Time pressure is the culprit for a teacher feeling the burnt-out blues. Work overload, inhumane deadlines and demands from superiors, also, affect a teacher’s mental and emotional health. Chronologically advanced teachers are leaving their jobs through early retirement, especially when they feel overwhelmed with all those mentioned concerns sans support from a superior.

3. Conflict

When innovation and change are being implemented, chronologically advanced teachers are having problems coping up, thus, they tend to feel left out, struggling or slow to accept them. And, these are stressful when dismissed by superior as nothing but a sign of deteriorating mental capacity, where in fact, it is a sign of mismanaging them.

4. Working environment

Cluttered workplace is stressful. When a supervisor or what pays a visit and looks for something just to put a teacher on the hot seat, the more the teacher would feel incompetent, devalued or debased. Then, the bad comes to worse by confirming a teacher’s malady as a hopeless case of incompetence and could redound to more devastating effect to a teacher’s self-esteem. Big class size, lack of facilities, noise, etc. are also stressful for a teacher.

5. Feeling powerless

When the reign of power is being observed by an autocratic superior say, in bureaucratic structure of organization, chances are great that a teacher suffers a lot. He has no power to decide on textbook procurement and other issues which could affect him/her as front liner in education.

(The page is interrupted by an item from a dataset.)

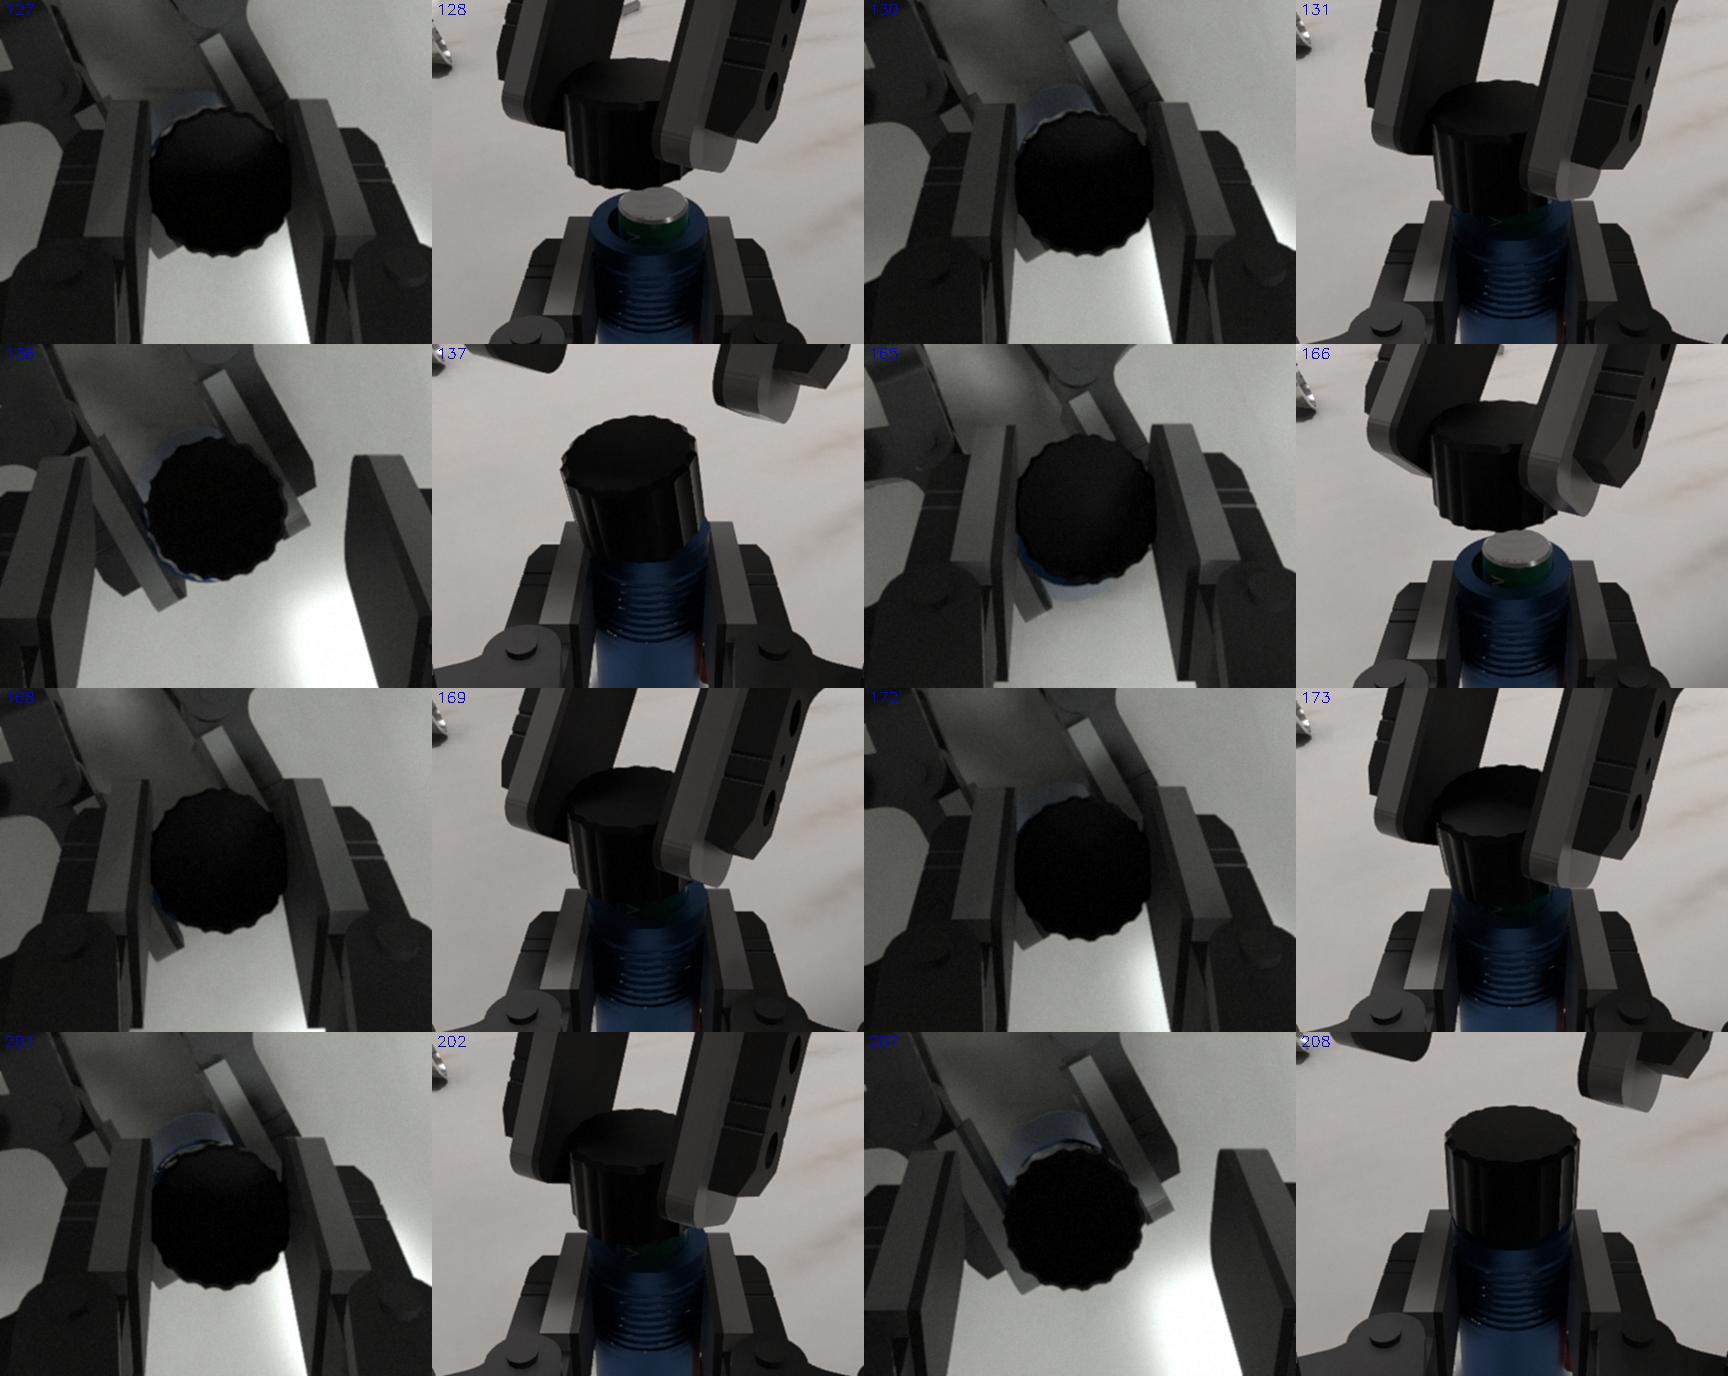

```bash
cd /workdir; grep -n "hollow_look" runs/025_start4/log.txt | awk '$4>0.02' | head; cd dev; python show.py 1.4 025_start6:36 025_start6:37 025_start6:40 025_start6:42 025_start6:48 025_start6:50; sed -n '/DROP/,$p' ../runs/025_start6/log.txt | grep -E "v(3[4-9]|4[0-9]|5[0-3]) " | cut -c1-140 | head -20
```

6. Feeling of incompetence

Lack of training, extra-curricular load beyond capability, absence of support and recognition–all are stressful for a teacher. Self-esteem diminishes when one is feeling inadequate, abused and unrecognized due to those factors.

7. Negative feedback

Poor community relations where a teacher is not given high regard due to malicious rumors hurled at them by parents, colleagues, or even superiors! When personal life is unstable or insecure, the more stressful a teacher life can get, thus making his/her output unsatisfactory.

From the aforementioned stressful scenarios, a classroom teacher needs conscientious colleagues and superiors who must do something to maintaining sanity and harmony within the workplace. Making a workplace conducive for a teacher’s growth and professional development is a must. A good colleague or superior knows how to be of help.